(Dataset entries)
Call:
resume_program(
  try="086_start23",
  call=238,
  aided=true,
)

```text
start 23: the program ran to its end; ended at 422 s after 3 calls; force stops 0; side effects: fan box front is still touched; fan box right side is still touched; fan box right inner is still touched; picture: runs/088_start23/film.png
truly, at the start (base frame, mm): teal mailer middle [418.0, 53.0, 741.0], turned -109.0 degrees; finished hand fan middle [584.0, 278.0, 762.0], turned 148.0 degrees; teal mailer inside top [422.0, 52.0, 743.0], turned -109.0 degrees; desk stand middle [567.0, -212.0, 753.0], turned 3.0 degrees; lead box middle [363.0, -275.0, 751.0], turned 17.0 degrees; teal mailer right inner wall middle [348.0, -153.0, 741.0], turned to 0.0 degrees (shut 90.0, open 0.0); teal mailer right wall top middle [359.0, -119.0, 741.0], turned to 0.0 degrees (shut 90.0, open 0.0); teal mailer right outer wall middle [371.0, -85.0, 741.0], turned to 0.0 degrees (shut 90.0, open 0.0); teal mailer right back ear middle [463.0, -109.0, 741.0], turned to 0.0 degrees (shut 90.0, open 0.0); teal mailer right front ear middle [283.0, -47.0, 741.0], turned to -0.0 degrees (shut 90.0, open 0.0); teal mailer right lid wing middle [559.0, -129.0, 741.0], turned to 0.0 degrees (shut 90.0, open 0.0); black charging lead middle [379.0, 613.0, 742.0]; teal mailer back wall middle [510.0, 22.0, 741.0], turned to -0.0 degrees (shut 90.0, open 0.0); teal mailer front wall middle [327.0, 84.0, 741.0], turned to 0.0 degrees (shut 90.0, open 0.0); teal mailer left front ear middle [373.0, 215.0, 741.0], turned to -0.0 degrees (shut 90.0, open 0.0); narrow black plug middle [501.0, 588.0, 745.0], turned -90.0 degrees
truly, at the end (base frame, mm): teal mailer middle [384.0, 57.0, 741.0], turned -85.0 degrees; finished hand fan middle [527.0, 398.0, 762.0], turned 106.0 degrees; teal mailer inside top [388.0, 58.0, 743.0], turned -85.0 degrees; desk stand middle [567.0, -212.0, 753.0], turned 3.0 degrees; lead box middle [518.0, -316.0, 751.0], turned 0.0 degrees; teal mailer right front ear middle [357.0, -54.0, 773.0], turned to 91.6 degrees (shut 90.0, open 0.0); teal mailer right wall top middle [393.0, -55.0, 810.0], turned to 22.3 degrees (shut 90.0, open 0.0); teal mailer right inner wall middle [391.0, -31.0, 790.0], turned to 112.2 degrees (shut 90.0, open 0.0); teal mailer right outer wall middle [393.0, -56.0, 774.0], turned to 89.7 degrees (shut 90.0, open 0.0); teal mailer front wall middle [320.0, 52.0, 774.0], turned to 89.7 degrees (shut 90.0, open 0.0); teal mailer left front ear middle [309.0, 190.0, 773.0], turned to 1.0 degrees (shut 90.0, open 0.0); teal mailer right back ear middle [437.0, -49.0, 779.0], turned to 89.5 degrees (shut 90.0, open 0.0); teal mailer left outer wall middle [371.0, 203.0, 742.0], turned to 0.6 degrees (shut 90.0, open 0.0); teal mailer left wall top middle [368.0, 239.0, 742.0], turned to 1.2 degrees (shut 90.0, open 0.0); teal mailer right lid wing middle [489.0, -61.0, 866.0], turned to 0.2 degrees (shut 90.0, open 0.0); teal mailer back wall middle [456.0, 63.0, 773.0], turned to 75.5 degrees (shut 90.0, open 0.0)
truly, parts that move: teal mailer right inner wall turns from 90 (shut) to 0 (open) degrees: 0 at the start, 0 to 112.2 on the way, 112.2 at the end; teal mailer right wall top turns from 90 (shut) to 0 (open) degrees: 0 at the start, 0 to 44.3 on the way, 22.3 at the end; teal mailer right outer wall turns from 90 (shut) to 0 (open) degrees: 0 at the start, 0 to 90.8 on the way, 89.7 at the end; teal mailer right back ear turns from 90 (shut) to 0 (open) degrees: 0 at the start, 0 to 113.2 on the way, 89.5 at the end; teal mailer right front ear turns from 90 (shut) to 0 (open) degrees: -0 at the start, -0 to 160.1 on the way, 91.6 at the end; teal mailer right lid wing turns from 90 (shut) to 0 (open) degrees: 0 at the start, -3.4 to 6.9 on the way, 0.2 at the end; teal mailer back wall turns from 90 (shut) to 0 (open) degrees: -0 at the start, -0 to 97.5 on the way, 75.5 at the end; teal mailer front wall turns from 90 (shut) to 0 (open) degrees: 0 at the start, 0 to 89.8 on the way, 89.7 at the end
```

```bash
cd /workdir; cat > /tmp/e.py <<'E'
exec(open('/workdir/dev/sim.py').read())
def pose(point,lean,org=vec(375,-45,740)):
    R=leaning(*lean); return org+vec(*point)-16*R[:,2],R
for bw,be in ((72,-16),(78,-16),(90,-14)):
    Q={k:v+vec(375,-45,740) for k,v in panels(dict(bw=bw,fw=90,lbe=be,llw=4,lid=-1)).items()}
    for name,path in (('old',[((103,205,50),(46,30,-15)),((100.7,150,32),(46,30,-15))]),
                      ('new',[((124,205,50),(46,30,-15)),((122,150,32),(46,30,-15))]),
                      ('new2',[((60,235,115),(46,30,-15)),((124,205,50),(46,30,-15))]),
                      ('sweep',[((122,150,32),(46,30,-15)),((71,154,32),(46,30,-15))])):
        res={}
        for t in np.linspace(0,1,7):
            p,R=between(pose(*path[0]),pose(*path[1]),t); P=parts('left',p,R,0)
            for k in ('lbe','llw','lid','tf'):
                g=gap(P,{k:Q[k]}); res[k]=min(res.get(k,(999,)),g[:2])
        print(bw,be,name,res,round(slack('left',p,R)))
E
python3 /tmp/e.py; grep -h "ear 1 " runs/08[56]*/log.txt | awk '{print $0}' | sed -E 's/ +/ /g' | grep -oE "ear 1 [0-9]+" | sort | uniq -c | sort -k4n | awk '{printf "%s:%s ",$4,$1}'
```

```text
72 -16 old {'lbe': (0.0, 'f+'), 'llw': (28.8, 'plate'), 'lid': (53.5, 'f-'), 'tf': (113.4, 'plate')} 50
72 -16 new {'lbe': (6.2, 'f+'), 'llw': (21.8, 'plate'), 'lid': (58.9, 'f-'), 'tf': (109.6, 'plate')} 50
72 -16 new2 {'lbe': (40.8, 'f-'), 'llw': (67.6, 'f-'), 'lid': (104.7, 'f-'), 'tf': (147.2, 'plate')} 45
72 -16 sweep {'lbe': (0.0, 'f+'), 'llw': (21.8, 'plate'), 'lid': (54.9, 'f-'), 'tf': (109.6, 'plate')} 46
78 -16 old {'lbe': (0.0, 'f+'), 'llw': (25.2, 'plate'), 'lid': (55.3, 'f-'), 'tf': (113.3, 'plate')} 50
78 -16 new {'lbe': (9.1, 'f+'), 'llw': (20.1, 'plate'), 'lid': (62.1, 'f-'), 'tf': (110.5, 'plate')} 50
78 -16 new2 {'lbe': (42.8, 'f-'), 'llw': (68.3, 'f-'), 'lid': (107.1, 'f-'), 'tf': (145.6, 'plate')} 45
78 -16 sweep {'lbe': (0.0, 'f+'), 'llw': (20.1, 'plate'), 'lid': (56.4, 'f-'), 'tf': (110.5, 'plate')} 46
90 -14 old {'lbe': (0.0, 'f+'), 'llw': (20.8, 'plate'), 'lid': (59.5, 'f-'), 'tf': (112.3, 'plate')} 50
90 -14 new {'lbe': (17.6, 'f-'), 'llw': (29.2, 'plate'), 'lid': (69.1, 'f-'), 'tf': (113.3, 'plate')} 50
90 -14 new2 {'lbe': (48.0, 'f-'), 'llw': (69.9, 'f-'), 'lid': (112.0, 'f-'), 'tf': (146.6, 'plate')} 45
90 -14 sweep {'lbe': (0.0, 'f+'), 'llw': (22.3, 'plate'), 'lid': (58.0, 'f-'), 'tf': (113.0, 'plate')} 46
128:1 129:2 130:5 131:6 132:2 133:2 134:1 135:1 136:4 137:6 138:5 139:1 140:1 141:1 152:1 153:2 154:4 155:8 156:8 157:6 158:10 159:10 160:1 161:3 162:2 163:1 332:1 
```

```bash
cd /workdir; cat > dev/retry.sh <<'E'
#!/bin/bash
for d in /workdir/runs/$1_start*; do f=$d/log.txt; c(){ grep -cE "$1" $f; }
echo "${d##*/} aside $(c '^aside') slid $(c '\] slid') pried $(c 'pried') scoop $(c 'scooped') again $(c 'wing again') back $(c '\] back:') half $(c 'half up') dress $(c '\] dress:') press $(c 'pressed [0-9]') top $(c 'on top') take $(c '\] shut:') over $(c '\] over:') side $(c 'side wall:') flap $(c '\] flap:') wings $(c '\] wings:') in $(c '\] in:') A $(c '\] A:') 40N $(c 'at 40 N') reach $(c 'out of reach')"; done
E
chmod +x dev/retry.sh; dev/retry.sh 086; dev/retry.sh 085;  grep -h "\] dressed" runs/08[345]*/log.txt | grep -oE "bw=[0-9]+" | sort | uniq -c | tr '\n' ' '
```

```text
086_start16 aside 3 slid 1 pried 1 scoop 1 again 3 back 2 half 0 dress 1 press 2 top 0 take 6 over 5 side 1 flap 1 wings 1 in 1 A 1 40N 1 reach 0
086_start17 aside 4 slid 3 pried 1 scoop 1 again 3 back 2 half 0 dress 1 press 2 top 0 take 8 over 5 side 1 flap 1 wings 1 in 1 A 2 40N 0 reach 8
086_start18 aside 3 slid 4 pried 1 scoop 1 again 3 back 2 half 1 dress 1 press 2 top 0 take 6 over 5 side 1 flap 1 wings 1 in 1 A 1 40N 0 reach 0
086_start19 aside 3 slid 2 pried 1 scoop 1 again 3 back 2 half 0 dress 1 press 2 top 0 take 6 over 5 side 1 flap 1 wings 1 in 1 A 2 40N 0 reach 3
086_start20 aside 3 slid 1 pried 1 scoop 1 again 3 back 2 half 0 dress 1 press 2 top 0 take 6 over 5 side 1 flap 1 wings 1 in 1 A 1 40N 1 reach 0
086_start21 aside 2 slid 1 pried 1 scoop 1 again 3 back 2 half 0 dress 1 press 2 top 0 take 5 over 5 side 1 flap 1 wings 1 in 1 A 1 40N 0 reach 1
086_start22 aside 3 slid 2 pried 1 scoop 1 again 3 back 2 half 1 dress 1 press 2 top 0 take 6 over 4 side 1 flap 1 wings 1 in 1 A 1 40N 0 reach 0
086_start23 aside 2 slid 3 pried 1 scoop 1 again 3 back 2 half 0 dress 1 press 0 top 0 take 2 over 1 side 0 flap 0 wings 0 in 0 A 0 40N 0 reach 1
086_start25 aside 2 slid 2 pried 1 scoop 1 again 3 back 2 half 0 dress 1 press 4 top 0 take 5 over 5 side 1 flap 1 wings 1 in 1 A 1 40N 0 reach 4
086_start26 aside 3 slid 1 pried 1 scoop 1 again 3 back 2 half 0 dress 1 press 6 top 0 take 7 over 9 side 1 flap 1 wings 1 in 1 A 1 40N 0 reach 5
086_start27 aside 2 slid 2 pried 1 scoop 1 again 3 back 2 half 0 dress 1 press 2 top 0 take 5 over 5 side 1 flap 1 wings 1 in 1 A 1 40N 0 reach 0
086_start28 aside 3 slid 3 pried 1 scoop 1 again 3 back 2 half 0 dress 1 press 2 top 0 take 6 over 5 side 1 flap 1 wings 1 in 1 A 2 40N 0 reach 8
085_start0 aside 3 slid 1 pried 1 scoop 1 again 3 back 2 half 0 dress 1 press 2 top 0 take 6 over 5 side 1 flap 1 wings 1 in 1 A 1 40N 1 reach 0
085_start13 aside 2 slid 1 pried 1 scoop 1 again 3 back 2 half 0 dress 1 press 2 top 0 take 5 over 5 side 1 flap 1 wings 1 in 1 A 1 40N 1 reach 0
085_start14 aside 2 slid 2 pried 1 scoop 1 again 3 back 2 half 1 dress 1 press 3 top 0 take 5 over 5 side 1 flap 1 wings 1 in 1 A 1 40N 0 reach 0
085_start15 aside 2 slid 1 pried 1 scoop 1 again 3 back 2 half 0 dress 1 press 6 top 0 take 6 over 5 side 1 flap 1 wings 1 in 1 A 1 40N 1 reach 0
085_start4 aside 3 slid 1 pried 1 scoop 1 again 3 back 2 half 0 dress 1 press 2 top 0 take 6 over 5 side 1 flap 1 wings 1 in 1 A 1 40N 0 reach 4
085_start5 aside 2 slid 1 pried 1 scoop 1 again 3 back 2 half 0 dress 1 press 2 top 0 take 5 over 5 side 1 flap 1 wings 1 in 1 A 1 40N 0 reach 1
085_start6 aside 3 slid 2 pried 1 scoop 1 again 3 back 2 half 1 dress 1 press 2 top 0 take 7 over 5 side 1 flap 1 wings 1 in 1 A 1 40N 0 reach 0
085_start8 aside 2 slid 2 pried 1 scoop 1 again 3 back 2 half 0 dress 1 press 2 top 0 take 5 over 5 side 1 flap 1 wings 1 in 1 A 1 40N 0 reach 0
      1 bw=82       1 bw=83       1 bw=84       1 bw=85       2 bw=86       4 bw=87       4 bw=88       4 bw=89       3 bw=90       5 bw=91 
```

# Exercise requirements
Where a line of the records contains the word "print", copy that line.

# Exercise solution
        print(bw,be,name,res,round(slack('left',p,R)))
python3 /tmp/e.py; grep -h "ear 1 " runs/08[56]*/log.txt | awk '{print $0}' | sed -E 's/ +/ /g' | grep -oE "ear 1 [0-9]+" | sort | uniq -c | sort -k4n | awk '{printf "%s:%s ",$4,$1}'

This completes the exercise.